Иса с трудом протискивался сквозь бурлящую толпу, поминутно останавливался, едва переводя дыхание. Обычное самообладание покинуло его. Чемодан больно бил по ногам, путаясь в полах длинного серого плаща.

Полностью выветрились из головы тщательно продуманные пункты доклада о событиях в зоне канала, который Иса должен был представить министру. Неотступно преследовала лишь одна мысль: какова же будет теперь его собственная судьба?

Будущее представлялось мрачным, как дым пожарищ в горящей столице.

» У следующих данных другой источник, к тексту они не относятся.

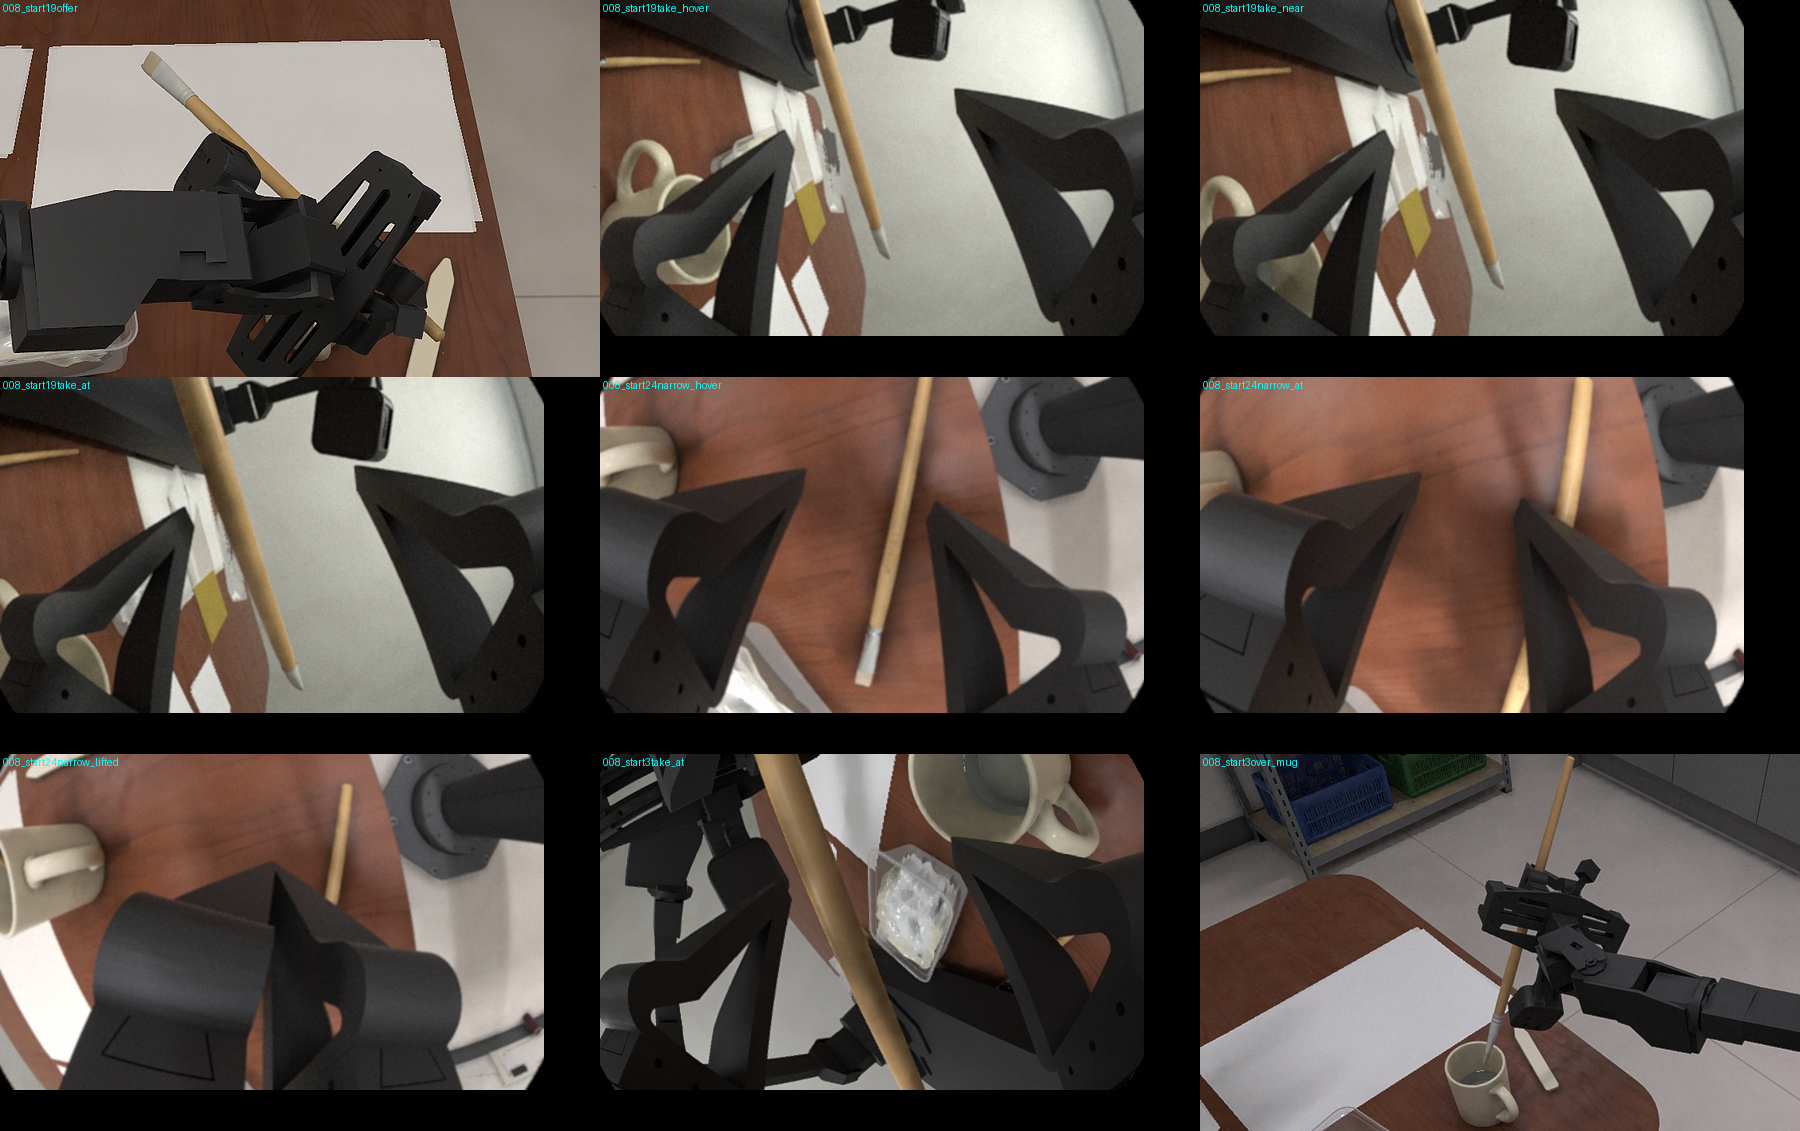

Свернув в какой-то тихий переулок, Иса вдруг вспомнил фразу по поводу ликвидации договора[3], сказанную однажды в клубе старым сенатором ас-Сальгуби:

— На все воля божья. Близок наш конец.

Иса, сидевший поблизости, возмутился:

— Эх, вы, сенаторы! Что вас интересует, кроме собственной выгоды?!

Повернувшись к Исе, старик убежденно повторил:

— Конец, а вы что думали? Аллах знает, что делает.

— Да ведь это самое великое событие во всей нашей славной истории! — воскликнул Иса срывающимся от волнения голосом.

— Да, действительно, — приглаживая усы, грустно согласился сенатор, — что за счастливые времена… И все же это конец.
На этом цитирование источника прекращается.